Kur'an-ı Kerim ve Türkçe Meali Sayfa 184
53. İşte zalimlerin cezası budur. Ve bu cezanın sebebi yalnızca kendileridir. Çünkü kıyamete kadar değişmeyecek ilâhî yasalar uyarınca, bir toplum kendi iç dünyasındaki güzel ahlâk ve meziyetleri bozup değiştirmediği sürece, Allah onlara vermiş olduğu nimetleri değiştirecek değildir. Ve çünkü Allah, her şeyi işitendir, bilendir. Sonsuz ilim ve hikmeti gereğince, hiç kimseye hak etmediği karşılığı vermez.

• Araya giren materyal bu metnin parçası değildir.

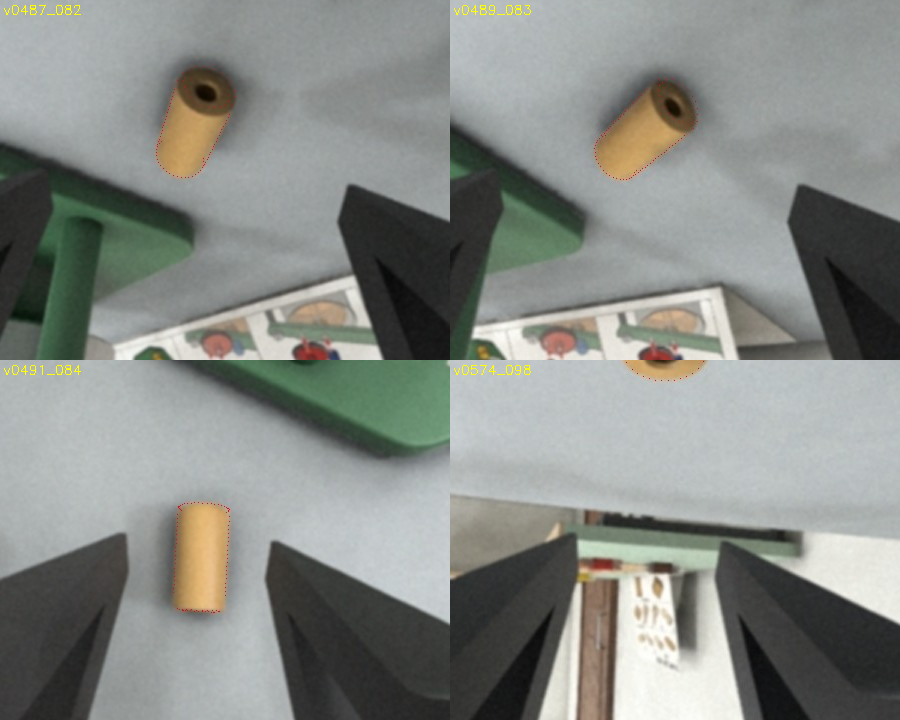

54. Bu ilâhî yasa, geçmişte de aynen uygulanmıştı. Tıpkı Firavun hanedanının ve onlardan önceki kâfirlerin ibret verici durumlarında olduğu gibi. Onlar da Rab'lerinin ayetlerini yalanlamaya kalkmışlardı. Biz de günahlarından dolayı onları helâk etmiş, Firavun ve ordusunu Kızıldeniz'e batırıp boğmuştuk. Çünkü bu helâk edilenlerin hepsi de, bile bile kötülüğü tercih eden zalim kimselerdi.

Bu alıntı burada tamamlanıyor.